If PMI is suspected based on clinical symptoms, radiological signs or serological markers, joint aspiration should be performed. There are several synovial markers that can be used, of which CRP, WBC and percentage of neutrophils are most frequently used. Synovial CRP shows sensitivity 70–97% and specificity 79–100% (29,30), synovial WBC shows sensitivity 36–100% and specificity 80–99% (31,32), and percentage of neutrophils shows sensitivity 84–100% and specificity 80–99% (31,32). The sensitivity can be improved by serial aspirations. Currently, other synovial biomarkers are being tested with good results, such as leukocyte esterase (33), alpha-defensin (34), and calprotectin (35). When PMI is suspected but cannot be confirmed by serological or synovial markers, bone scintigraphy, white blood cell scan or PET-scan can be performed.

The golden standard for diagnosing PMI is obtaining positive intra-articular cultures. Before obtaining these cultures, antibiotics should be withheld for a minimum of 2 weeks, to minimize the risk of false-negative results. Nevertheless, a single dose of prophylactic antibiotics does not alter intra-articular culture results and should therefore not be withheld (36). The incubation period of cultures should be at least 7 days, although a minimum of 2 weeks is advised (37). The most common microorganisms causing PMI are Staphylococcus aureus and coagulase negative staphylococci. Together they account for over 50% of PMIs. A large proportion of PMIs are polymicrobial infections (21–45%) (5,38).

Treatment

DAIR versus revision surgery

Debridement, antibiotics and implant retention (DAIR) is one of the treatment strategies frequently applied for PMI in orthopaedic oncology patients, especially in early PMI (within 3 months after index surgery) (39,40). Nevertheless, infection control after DAIR varies widely with success rates varying from 39% to 70% (15,41,42). Several factors are associated with a higher rate of infection control after DAIR, including: early infection, short duration of symptoms, well-fixed implants and pre-operatively identified microorganisms (43). Unfortunately, studies studies reporting on the effectiveness of DAIR in oncology patients are scarce and have large variation in follow-up periods. In our opinion, DAIR should be used as the first treatment option in early PMI, especially considering the enormous consequences of removal of the large arthroplasty in oncology patients.

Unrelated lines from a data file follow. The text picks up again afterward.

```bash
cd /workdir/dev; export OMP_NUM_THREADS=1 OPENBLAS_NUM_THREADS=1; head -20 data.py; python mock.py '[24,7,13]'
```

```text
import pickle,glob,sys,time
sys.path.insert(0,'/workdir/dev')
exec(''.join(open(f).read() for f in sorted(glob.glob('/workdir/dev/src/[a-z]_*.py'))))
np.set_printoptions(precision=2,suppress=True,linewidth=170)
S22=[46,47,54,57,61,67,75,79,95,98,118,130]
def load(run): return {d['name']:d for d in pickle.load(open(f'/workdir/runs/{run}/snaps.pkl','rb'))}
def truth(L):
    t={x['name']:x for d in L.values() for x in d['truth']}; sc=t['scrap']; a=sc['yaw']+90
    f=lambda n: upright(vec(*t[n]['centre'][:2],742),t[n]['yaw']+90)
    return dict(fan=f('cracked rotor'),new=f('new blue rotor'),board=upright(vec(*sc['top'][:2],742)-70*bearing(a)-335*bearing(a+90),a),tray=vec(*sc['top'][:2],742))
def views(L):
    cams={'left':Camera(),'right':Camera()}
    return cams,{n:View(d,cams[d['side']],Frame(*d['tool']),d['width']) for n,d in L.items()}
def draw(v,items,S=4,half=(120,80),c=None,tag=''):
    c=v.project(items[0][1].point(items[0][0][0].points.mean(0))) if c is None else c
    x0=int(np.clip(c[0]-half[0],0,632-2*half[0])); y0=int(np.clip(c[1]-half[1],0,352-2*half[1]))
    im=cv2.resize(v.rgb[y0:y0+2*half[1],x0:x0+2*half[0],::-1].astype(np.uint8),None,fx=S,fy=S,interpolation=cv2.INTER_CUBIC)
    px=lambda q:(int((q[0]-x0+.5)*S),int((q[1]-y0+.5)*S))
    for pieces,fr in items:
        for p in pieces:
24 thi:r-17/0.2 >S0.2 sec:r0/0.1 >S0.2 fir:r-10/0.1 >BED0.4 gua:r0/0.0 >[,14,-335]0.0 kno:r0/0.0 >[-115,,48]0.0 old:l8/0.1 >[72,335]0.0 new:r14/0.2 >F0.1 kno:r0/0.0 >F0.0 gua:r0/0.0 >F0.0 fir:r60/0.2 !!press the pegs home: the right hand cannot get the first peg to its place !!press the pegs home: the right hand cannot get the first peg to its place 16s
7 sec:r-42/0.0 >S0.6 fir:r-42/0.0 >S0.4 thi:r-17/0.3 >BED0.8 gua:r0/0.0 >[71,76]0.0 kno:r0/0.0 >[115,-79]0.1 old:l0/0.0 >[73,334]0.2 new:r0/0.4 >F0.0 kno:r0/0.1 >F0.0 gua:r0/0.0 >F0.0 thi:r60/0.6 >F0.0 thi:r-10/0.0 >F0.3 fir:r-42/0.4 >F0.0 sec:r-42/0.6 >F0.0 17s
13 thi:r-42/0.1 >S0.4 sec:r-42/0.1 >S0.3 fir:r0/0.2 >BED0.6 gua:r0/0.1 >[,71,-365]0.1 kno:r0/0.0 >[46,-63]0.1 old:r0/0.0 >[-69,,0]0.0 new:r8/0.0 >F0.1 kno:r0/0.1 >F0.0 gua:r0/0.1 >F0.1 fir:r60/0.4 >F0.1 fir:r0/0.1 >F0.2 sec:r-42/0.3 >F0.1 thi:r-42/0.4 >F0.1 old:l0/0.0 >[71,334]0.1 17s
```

If DAIR fails to eradicate the infection, two-stage revision surgery is usually necessary. In literature, high rates of infection control are reported for two-stage revision surgery, with success rates varying from 63% to 100% (4,38,44). Other treatment strategies include one-stage revision, suppressive antibiotics and amputation, but all are considered less appropriate as initial treatment for PMI, most importantly since the rates of infection control after one-stage revision are worse than after two-stage revision (5,38,45). In addition, rates of infection control are higher when DAIR and two-stage revisions are performed in patients with a silver coated TJA (15).

Use of a spacer in two-stage revision surgery

The use of antibiotic-loaded cement spacers in two-stage revision surgery offers the advantages of delivering antibiotics locally at the site of infection while maintaining soft tissue tension to facilitate reimplantation of the TJA. In literature, no details are published on the design or composition of antibiotic-loaded cement spacers in case of two-stage revision surgery in PMI. Therefore, at this time point the current concepts of the use of spacers in two-stage revision in regular PJI should be applied to the oncology patients as well. According to these concepts, antibiotics added to the cement spacer should be heat-stable and should provide coverage for the identified or suspected microorganisms causing the infection (46). Figure 1A illustrates the application of a customized spacer during the first stage of two-stage revision surgery. If the soft tissue is of acceptable quality at the time of surgery, a two-component spacer is a good option to prevent stiffness of the joint. Figure 1B illustrates reimplantation of the implant during the second stage of revision surgery. Figure 1C shows that a gastrocnemius muscle flap with free skin graft is used to cover the soft tissue defect. This indicates that it is valuable to collaborate with a plastic surgeon to provide good soft tissue coverage in two-stage revision surgery, especially in reconstructions in the proximal tibia and distal femur.

Figure 1 Two-stage revision surgery in a patient with PMI. (A) Application of a customized two-component spacer after removal of a proximal tibia megaprosthesis; (B) reimplantation of a megaprosthesis; (C) use of a gastrocnemius muscle and free skin graft to cover the soft tissue defect.

Use of antibiotics in the treatment of PMI

Literature regarding the use of antibiotics in the surgical treatment of PMI is scarce. In the available literature on oncology patients, antibiotic regimens differed per patient according to the individual culture results and local protocol, about which no details were provided. Therefore, at this time point the current concepts for the use of antibiotics in regular PJI should be applied to oncology patients as well. In general, antibiotics are administered intravenously for at least 2 weeks, followed by oral antibiotics for at least 10 weeks. The type of antibiotics is adjusted according to the culture results and resistance patterns, in consultation with an infectious diseases specialist.

Influence of radiotherapy and chemotherapy on infection control

Radiotherapy increases the risk of PMI (45,47). Also, it increases the rate of failure after two-stage revision for PMI (4,44). Postoperative radiotherapy is of bigger influence on the infection rate than preoperative radiotherapy. This especially accounts for DAIR procedures, in which postoperative radiotherapy negatively influences the quality of the soft tissues and therefore hampers the local defence mechanisms and local availability of antibiotics (47).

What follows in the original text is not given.